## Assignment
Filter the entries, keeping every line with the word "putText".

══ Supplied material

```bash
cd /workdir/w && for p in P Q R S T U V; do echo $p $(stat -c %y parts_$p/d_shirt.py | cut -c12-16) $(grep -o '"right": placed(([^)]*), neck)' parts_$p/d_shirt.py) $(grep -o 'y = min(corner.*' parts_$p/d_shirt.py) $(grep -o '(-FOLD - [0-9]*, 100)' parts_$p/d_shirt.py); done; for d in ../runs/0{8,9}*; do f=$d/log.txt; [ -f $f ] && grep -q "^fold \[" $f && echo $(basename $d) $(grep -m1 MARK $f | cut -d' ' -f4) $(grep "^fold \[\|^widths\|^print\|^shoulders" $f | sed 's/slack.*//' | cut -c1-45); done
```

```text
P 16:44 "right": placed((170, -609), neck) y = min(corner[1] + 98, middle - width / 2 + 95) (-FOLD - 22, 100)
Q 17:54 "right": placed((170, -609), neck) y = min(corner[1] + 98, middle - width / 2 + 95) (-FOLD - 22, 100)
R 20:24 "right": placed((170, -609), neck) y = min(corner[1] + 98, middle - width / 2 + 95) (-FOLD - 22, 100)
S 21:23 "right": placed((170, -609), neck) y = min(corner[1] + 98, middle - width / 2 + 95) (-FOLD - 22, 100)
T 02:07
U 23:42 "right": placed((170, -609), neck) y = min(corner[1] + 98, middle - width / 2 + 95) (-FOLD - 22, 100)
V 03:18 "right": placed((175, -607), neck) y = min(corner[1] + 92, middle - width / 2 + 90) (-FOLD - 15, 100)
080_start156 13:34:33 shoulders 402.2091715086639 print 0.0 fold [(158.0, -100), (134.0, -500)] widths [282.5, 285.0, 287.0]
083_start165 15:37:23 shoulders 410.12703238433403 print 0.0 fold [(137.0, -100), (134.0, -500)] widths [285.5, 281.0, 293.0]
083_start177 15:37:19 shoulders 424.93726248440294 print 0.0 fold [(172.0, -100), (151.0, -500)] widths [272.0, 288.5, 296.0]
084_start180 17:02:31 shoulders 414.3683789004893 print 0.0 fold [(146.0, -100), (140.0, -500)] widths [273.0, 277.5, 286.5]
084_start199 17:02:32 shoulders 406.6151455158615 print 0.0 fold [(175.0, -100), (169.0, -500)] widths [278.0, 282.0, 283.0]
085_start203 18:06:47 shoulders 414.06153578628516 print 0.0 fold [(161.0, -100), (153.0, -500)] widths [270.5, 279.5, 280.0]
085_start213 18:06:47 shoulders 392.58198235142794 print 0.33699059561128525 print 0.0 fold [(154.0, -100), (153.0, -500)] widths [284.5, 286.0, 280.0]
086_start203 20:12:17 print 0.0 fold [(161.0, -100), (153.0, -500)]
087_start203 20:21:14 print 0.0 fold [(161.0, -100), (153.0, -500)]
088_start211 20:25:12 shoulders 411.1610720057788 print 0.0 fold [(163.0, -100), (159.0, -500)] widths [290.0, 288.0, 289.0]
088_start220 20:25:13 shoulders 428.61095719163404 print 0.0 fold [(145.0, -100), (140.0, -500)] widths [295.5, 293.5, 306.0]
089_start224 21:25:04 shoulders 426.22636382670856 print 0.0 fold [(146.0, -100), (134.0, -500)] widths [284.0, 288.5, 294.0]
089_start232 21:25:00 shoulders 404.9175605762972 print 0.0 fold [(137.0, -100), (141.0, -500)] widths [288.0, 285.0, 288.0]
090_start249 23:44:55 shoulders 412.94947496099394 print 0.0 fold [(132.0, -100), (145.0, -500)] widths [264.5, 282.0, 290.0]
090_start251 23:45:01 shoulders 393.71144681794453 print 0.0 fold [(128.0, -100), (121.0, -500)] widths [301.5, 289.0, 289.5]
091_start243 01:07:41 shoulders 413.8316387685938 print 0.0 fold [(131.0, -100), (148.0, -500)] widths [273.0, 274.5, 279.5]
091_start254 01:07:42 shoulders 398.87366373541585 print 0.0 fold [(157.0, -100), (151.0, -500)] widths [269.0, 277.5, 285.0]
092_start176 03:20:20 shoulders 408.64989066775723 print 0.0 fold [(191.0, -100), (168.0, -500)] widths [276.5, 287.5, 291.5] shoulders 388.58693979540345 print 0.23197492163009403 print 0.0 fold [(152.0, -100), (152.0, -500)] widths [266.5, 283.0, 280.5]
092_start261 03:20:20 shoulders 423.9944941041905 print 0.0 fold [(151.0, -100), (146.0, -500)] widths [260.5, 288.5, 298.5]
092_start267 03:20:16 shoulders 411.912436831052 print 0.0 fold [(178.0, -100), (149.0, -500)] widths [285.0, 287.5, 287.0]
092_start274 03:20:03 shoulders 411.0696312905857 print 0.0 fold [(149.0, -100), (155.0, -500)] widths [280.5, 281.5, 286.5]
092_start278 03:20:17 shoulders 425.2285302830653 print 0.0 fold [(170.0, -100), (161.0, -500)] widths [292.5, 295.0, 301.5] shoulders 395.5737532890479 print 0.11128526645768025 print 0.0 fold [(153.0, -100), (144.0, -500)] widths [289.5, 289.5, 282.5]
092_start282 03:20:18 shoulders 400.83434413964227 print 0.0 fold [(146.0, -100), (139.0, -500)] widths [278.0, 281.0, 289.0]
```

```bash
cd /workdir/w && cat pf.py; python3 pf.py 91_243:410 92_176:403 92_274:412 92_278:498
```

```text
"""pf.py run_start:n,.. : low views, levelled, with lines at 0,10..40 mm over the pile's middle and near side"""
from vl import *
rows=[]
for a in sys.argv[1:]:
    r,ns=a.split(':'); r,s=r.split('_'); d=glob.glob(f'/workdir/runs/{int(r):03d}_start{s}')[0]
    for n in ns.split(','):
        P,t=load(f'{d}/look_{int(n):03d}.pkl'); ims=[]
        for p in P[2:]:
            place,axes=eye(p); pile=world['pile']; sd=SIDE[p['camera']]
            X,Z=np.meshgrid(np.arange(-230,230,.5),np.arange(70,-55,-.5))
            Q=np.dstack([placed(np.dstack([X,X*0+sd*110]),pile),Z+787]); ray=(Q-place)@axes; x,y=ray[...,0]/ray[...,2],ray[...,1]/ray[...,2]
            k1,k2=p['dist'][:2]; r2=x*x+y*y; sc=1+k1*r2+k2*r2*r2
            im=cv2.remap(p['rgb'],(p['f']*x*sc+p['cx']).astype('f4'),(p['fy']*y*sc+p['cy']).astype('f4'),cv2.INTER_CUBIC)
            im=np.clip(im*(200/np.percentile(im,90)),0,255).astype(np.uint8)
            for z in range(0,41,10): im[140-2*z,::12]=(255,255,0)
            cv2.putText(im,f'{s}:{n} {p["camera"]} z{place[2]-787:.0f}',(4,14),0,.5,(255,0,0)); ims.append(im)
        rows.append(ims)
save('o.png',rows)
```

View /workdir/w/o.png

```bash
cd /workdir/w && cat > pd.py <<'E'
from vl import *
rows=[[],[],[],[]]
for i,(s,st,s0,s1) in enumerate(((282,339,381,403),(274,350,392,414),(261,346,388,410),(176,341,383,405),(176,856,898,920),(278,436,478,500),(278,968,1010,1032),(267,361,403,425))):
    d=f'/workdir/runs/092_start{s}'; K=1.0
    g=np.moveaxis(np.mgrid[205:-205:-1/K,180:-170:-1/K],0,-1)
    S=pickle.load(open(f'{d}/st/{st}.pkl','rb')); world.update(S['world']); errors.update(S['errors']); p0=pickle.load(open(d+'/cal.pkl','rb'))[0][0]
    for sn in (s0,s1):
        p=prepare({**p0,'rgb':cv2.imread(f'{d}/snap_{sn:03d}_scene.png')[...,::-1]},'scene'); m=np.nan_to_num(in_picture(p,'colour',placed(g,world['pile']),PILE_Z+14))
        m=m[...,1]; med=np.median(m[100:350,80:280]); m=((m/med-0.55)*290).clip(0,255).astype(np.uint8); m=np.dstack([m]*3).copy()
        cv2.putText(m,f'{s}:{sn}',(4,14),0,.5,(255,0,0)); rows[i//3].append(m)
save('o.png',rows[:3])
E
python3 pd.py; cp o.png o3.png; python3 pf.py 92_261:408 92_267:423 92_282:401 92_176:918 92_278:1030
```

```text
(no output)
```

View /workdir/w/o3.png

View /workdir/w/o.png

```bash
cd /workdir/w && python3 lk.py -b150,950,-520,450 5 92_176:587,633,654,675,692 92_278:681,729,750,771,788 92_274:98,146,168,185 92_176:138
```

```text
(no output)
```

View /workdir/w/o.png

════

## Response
            cv2.putText(im,f'{s}:{n} {p["camera"]} z{place[2]-787:.0f}',(4,14),0,.5,(255,0,0)); ims.append(im)
        cv2.putText(m,f'{s}:{sn}',(4,14),0,.5,(255,0,0)); rows[i//3].append(m)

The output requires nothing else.